THE state government has been invited to Port Fairy for a first-hand inspection of East Beach’s coastal erosion problems.
Addressing Parliament on Tuesday, South-West Coast MP Denis Napthine requested a visit from Lisa Neville, Victoria’s Minister for Environment, Climate Change and Water.
Member for Western Victoria James Purcell also raised the issue in Parliament, claiming the problem was too big to be handled by a small rural council without help.
Dr Napthine said the minister needed to meet with the Moyne Shire Council and other key stakeholders to deal with the natural erosion issue through a partnership approach with the local community.
Confronting pictures have this month highlighted the dramatic erosion at East Beach, now exposing piles of rubbish from the nearby former landfill.
Dr Napthine said the previous government had worked with the council to “better understand and tackle this erosion problem”, spending more than $300,000 between 2011 and 2014 to protect the dunes from the landfill site.
“The action I seek from the minister is that she inspect these areas and work with the local council and local community to secure these sites and protect this vital asset for Port Fairy and the broader Victorian community,” he said in Parliament.
“We know Port Fairy is a popular tourist destination, and East Beach is one of its major features.
“It is inappropriate to have the community exposed to an old nightsoil site with discarded nightsoil cans and an old tip site, both just to the north of East Beach.”
Mr Purcell told Parliament the East Beach problem needed help from all levels of government.
“If it does cost $30 million to remove the tip and waste there will have to be government help to fund this — $30 million is obviously an impossible figure for a small rural council,” he said.
“However, I would hope the state government may be able to provide additional support to resolve the issue — not just monetary — and we could reduce this figure.” Mr Purcell said the temporary fixes to date had been a “Band-Aid fix” and it was time for permanent rectification.
“If this situation is not resolved the future of Port Fairy as a tourist destination, its economic security and the happiness of residents and visitors is hugely under threat,” he said.

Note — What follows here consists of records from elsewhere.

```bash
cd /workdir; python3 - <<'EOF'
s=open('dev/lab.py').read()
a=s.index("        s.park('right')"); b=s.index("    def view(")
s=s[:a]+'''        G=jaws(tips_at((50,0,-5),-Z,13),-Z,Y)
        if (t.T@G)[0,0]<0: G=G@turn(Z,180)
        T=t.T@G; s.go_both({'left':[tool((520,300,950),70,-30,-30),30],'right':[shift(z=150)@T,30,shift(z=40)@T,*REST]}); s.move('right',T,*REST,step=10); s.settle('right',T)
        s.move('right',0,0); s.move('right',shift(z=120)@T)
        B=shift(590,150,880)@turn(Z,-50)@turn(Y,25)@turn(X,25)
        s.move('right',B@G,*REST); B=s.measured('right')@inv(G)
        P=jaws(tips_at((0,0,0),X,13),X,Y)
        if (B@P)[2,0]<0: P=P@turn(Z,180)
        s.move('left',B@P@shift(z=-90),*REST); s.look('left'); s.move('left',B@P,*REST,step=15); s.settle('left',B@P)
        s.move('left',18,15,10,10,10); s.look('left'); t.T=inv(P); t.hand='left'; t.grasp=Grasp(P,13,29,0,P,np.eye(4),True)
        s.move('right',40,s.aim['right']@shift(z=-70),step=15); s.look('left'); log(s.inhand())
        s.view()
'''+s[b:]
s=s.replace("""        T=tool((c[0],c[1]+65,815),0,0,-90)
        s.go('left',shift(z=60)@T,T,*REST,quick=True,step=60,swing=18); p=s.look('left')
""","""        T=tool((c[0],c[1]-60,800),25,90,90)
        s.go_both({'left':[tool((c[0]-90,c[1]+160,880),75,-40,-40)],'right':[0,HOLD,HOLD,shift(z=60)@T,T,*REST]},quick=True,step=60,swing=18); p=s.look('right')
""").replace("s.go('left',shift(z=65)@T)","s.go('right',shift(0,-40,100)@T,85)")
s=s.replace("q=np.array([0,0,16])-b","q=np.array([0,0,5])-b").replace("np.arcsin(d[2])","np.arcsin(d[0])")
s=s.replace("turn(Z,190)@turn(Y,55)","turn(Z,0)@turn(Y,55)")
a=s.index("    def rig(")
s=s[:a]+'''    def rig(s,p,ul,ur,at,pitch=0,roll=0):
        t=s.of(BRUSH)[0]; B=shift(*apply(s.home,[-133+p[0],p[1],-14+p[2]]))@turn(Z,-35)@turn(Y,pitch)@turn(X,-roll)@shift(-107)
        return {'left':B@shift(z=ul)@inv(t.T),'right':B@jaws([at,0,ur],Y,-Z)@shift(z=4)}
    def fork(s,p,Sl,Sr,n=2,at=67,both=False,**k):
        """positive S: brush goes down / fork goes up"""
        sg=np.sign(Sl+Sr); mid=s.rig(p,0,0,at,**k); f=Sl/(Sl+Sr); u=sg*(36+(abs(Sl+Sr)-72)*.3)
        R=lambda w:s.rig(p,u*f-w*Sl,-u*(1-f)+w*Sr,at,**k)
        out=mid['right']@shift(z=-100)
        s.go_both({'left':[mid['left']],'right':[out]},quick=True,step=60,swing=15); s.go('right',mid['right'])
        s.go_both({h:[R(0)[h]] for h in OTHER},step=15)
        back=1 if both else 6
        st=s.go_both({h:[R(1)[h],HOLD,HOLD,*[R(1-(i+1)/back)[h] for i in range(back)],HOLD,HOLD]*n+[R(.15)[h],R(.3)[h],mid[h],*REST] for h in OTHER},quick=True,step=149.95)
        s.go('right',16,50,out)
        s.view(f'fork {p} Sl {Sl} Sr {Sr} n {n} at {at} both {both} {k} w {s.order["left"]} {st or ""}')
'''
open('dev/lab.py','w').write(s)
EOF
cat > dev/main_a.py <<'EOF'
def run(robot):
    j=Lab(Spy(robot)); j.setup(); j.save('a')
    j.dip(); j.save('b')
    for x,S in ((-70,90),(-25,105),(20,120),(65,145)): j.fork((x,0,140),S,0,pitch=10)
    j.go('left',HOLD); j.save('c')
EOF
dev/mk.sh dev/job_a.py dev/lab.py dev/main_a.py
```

“This situation needs to be resolved ASAP and needs state government support to allow this to happen.”
Mr Purcell said he would work with the government and Moyne Shire to resolve the issue.
Dr Napthine said while the Moyne Shire had taken great measures to address the issue, extra support was essential to find a solution.
“I also note that the previous government was working in partnership with the department and the shire to deal with this issue, but further work is needed.
“I ask the minister to come down to Port Fairy, to meet with the key stakeholders and to continue the work of protecting these areas, in particular the tip site and the nightsoil site.”